Für ÖVP und FPÖ ist unverständlich, dass ausgerechnet Winkler damit betraut wird. Das liegt an ihrem bisherigen Aufgabenbereich: Winkler leitete seit 2009 die MA 69, die für das städtische Immobilienmanagement zuständig ist. Damit war sie auch für Geschäfte mitverantwortlich, die bis heute für massive Kontroversen sorgen. „Winkler war jene Person, die das Areal der Semmelweisklinik um weniger als die Hälfte des marktüblichen Preises an einen Wohnbauträger der roten Gewerkschaft verscherbelte“, sagt FPÖ-Stadtrat Dominik Nepp. Ein Deal, der nach „roter Korruption“ rieche. Umso unverständlicher sei es, dass gerade sie zur „Antikorruptionschefin der Stadt“ ernannt werde.

Ins selbe Horn stößt auch die ÖVP: „Die Leiterin einer derart wichtigen Behörde sollte über jeden Zweifel erhaben sein und nicht einmal den Anschein einer Befangenheit erwecken“, sagt Landesgeschäftsführerin Bernadette Arnoldner.

Sie fordert eine Besetzung dieser Funktion mit einem externen Kandidaten, der über Erfahrung in den Bereichen Antikorruption und Compliance verfügt.

Rolle der Neos

Pikantes Detail: Zu den schärfsten Kritikern des Semmelweis-Deals zählten – als sie noch in der Opposition waren – die Neos. Nun ist der pinke Vizebürgermeister Christoph Wiederkehr für die Bestellung Winklers verantwortlich. Auf die Vorwürfe geht man in seinem Büro nicht näher ein: „Die neue Bereichsleiterin übernimmt die Vorbereitungsaufgaben, um die Rahmenbedingungen für eine Ombudsstelle für Informationsfreiheit und Antikorruption zu schaffen. Um alle Dienststellen auf Informationsfreiheit vorzubereiten, braucht es eine erfahrene Expertin, die die Abläufe in den Dienststellen hervorragend kennt“, sagt ein Sprecher.
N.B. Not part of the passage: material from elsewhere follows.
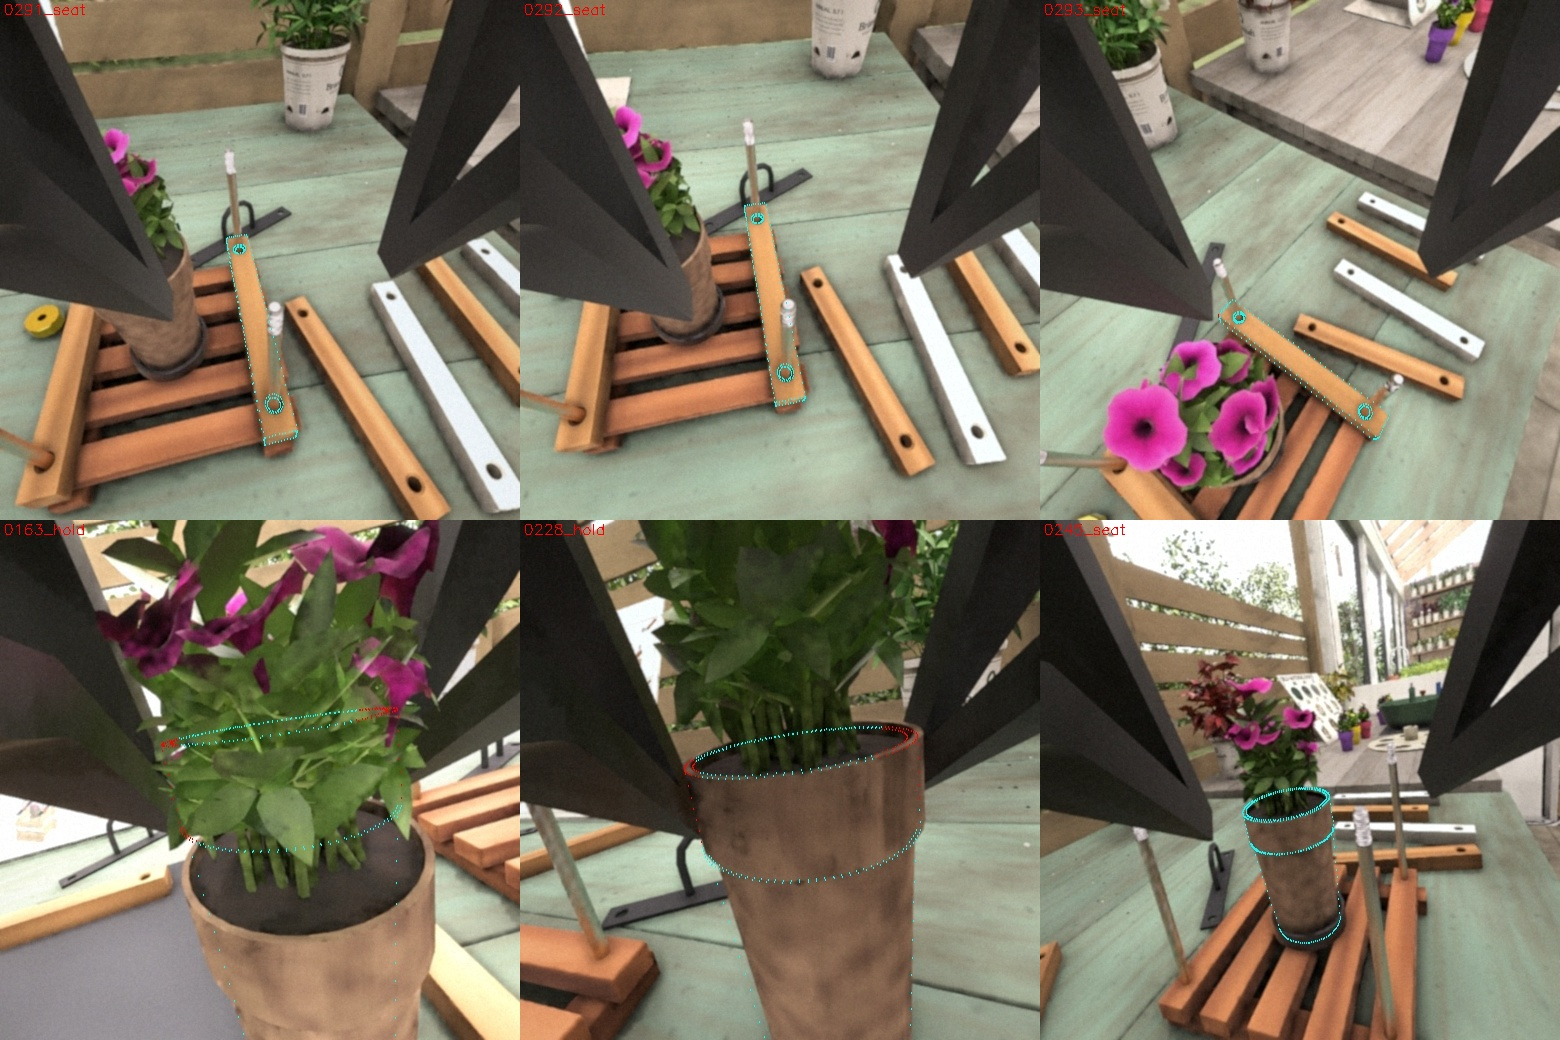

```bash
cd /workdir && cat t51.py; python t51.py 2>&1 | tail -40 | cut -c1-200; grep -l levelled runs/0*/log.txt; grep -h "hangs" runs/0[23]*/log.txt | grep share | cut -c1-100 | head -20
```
„Der Bürgermeister hätte Winkler nicht ernannt, wenn er nicht davon überzeugt wäre, dass sie einen guten Job macht“, betont ein Sprecher von Stadtchef Michael Ludwig (SPÖ).

Winkler hatte den Semmelweis-Deal stets verteidigt: „Das ist ein gelungenes Projekt“, sagte sie 2016 im KURIER. Ein Bieterverfahren wäre nicht zielführend gewesen, der Preis sei für das Jahr 2012 üblich gewesen.